Fenomena Awan Topi Di Gunung Lawu Cukup Berbahaya Untuk Penerbangan Rendah

Gunung Lawu memperlihatkan keindahannya kembali dengan kemunculan dari awan yang menyerupai topi. Gumpalan awan dengan bentuk menyerupai topi ini terlihat diatas puncak gunung yang berlokasi di perbatasan antara Jawa Tengah dan Jawa Timur ini.

Gunung Lawu memperlihatkan keindahannya kembali dengan kemunculan dari awan yang menyerupai topi. Gumpalan awan dengan bentuk menyerupai topi ini terlihat diatas puncak gunung yang berlokasi di perbatasan antara Jawa Tengah dan Jawa Timur ini.

BMKG angkat bicara mengenai fenomena alam ini yang bukan pertama kali. Awan berbentuk topi ini disebut dengan nama lenticuralis atau "Topi" yang biasanya muncul di pegunungan atau dataran tinggi.

"Foto tersebut bukanlah editan karena tim di sekitar lokasi telah mengonfirmasi fenomena ini. Awan ini dikenal dengan nama lenticularis yang muncul di sekitar gunung ataupun dataran yang tinggi," jelas Kepala Stasiun Geofisika BMKG, Sawahan, Nganjuk, Muhammad Chudori.

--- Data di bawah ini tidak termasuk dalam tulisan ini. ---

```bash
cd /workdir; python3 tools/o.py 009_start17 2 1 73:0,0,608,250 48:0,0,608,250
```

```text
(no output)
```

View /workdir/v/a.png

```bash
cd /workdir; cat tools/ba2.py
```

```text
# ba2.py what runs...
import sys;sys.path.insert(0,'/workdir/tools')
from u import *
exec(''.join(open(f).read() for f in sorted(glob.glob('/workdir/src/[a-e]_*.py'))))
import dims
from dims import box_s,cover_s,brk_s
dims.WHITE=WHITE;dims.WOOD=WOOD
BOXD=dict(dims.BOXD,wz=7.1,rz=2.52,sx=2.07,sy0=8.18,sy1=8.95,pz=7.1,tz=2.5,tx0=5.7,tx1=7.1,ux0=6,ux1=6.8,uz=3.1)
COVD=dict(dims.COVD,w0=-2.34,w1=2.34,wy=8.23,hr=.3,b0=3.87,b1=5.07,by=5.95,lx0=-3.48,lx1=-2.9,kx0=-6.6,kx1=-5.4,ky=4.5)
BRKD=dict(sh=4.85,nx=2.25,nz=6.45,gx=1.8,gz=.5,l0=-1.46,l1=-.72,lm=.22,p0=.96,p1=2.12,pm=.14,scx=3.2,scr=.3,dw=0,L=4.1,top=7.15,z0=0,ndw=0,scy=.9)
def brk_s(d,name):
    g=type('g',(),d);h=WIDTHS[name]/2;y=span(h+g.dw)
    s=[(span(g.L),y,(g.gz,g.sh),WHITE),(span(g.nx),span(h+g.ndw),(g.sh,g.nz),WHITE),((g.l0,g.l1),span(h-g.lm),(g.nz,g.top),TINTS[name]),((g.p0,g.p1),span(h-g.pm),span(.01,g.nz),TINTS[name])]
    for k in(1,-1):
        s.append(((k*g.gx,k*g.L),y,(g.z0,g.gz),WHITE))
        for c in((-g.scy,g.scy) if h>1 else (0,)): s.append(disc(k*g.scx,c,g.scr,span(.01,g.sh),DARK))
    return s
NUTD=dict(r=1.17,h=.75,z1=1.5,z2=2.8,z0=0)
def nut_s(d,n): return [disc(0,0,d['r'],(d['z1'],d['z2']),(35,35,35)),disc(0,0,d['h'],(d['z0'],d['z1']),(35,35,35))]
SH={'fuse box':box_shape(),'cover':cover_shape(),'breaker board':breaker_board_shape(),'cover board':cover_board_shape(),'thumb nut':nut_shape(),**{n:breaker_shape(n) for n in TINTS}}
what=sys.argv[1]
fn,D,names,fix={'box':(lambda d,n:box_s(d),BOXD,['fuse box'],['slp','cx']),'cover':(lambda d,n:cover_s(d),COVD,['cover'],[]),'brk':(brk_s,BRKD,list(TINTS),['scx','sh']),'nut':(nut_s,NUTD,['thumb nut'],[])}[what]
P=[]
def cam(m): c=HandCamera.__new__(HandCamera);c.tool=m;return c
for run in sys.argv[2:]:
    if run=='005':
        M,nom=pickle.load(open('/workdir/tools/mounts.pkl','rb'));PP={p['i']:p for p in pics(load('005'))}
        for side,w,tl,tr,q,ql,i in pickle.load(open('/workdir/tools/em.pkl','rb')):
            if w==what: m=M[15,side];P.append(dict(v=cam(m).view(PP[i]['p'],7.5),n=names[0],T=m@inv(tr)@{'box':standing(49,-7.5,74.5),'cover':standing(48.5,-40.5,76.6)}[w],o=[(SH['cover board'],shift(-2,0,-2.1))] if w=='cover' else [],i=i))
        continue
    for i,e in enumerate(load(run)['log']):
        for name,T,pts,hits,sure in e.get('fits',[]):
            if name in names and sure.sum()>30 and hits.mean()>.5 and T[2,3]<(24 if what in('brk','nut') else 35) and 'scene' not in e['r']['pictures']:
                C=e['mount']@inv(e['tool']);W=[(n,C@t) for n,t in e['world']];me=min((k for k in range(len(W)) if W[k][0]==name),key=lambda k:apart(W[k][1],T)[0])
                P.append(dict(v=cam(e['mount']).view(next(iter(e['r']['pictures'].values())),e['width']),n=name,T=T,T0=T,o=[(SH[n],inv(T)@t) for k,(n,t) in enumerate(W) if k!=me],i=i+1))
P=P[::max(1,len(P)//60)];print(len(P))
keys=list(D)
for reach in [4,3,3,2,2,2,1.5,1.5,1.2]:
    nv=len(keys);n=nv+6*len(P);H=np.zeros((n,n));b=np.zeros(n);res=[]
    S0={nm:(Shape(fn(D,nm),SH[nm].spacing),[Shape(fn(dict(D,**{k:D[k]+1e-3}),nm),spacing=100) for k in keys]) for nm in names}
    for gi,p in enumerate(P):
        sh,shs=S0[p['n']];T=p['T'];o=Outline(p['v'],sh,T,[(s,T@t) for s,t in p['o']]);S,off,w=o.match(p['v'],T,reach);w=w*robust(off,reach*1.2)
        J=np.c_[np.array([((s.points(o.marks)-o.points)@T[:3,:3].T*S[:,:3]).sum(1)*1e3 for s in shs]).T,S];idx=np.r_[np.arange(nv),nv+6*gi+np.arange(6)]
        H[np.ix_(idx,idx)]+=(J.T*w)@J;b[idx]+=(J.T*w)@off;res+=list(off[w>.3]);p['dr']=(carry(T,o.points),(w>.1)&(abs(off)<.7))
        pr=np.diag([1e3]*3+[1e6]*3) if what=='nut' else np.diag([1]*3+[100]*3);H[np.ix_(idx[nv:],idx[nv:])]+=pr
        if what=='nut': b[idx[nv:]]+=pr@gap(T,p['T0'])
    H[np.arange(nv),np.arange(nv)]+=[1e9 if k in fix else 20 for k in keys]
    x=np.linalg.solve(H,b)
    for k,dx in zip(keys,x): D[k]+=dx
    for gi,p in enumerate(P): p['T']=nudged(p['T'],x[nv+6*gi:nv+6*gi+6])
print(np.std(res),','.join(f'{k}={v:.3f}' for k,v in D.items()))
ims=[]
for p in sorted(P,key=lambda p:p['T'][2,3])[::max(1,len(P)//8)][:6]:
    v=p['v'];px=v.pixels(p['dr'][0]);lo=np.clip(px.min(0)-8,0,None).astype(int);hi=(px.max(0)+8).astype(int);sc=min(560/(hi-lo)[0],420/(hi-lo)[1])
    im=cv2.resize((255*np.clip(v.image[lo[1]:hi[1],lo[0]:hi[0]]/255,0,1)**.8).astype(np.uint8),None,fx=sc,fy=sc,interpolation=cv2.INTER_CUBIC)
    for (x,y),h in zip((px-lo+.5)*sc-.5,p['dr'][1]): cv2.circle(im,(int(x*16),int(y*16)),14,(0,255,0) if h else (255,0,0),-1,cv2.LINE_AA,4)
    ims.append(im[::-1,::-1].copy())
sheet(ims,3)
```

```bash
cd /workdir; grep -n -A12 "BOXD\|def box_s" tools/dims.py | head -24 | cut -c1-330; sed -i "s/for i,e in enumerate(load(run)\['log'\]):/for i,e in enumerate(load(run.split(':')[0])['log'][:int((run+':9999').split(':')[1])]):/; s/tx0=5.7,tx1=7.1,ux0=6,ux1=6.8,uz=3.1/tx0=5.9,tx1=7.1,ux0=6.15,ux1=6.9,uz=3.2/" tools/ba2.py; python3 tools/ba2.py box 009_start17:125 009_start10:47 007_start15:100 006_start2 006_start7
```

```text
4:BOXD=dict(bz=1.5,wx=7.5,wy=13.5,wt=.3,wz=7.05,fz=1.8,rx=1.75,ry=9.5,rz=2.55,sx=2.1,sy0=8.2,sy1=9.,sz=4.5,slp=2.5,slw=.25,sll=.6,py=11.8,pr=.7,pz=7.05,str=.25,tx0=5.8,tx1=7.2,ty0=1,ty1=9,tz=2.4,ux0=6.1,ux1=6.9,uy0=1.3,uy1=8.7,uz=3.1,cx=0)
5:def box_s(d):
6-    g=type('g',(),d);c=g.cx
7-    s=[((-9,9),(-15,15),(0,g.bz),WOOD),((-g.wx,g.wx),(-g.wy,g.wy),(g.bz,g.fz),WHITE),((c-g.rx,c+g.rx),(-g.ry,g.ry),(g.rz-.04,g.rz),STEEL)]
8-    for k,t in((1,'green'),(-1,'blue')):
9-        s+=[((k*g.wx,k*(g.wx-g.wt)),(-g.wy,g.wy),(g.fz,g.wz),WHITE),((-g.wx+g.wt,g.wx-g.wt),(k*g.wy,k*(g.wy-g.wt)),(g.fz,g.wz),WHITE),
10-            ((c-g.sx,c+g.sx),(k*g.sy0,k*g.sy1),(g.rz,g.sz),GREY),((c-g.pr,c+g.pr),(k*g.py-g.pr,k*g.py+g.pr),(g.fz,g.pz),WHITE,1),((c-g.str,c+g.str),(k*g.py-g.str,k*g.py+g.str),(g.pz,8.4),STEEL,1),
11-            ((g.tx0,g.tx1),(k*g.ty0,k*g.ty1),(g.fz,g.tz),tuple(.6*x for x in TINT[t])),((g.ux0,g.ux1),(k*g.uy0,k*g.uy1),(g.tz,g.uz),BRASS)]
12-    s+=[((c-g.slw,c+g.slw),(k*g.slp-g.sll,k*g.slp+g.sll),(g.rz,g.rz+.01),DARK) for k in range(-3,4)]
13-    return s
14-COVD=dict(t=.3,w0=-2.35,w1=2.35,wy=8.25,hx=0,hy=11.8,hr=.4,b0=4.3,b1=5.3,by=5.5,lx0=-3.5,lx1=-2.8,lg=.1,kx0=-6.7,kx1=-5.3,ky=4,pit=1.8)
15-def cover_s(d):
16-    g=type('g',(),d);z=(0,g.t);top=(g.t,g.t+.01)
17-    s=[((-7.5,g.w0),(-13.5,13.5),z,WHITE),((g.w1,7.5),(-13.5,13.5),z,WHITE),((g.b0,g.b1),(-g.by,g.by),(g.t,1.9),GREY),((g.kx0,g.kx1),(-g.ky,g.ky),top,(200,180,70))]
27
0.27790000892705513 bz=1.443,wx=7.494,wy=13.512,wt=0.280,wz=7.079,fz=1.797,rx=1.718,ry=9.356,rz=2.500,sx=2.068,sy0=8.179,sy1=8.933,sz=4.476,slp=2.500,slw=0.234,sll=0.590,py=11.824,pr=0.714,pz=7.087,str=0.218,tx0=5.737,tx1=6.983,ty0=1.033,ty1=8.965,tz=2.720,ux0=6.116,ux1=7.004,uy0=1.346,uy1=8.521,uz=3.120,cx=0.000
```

Awan dengan bentuk topi ini secara umum tidaklah berbahaya akan tetapi untuk penerbangan, awan ini cukup merepotkan karena akan menyebabkan guncangan pada pesawat yang melewati awan ini.

Fenomena Awan Topi Di Gunung Lawu Cukup Berbahaya Untuk Penerbangan Rendah.jpg, Oct 2019

"Secara umum tidaklah berbahaya akan tetapi untuk penerbangan akan sangat menganggu dan berbahaya karena pesawat akan mengalami turbulensi selama berada di dalam awan tersebut," jelasnya.

Chudori menjelaskan bahwa awan lenticularis ini terjadi disebabkan oleh gelombang gunung atau angin lapisan atas yang cukup kuat. Gelombang angin diatas permukaan ini muncul dari salah satu sisi gunung dan membentur dinding pegunungan sehingga menyebabkan turbulensi pada sisi sebaliknya.

"Jadi ini terjadi karena adanya gelombang gunung atau angin lapisan atas yang cukup kuat dari salah satu sisi gunung dan membentur dinding pegunungan sehingga menyebabkan turbulensi pada sisi lainnya. Akhirnya menyebabkan awan bertingkat dan berputar seperti lensa. Awan ini mengindikasikan adanya putaran angin yang kuat secara vertikal sehingga sanggat berbahaya unutk penerbangan dengan ketinggian yang rendah seperti helikopter," jelasnya.

Chudori menambahkan bahwa fenomena ini secara meteorologi tidaklah mengindikasikan adanya fenomena lain seperti gempa ataupun bencana besar. Awan ini hanya mengindikasikan terdapat turbulensi pada lapisan atas.

"Fenomena ini cukup jarang terjadi dan hanya bersifat sementara atau pada waktu tertentu saja. Tandanya dari fenomena ini adalah kecepatan angin yang cukup kuat selama beberapa hari disekitar pegunungan," jelasnya.

Keindahan puncak Gunung Lawu kembali menjadi perbincangan dikarenakan munculnya awan topi ini. Fenomena ini menarik perhatian yang cukup banyak terutama warga dari Kabupaten Magetan yang tinggal cukup dekat dengan Gunung Lawu.

"Gunungnya indah ada topi diatasnya," kata Aqilah, salah satu siswi dari SDIT Salsabila, Kecamatan Tebon Barat, Magetan.

Munculnya awan ini terlihat sejak pukul 5 pagi hingga 8 pagi. Banyak warga sekitar yang mengabadikan fenomena alam ini dan mengunggahnya ke media sosial.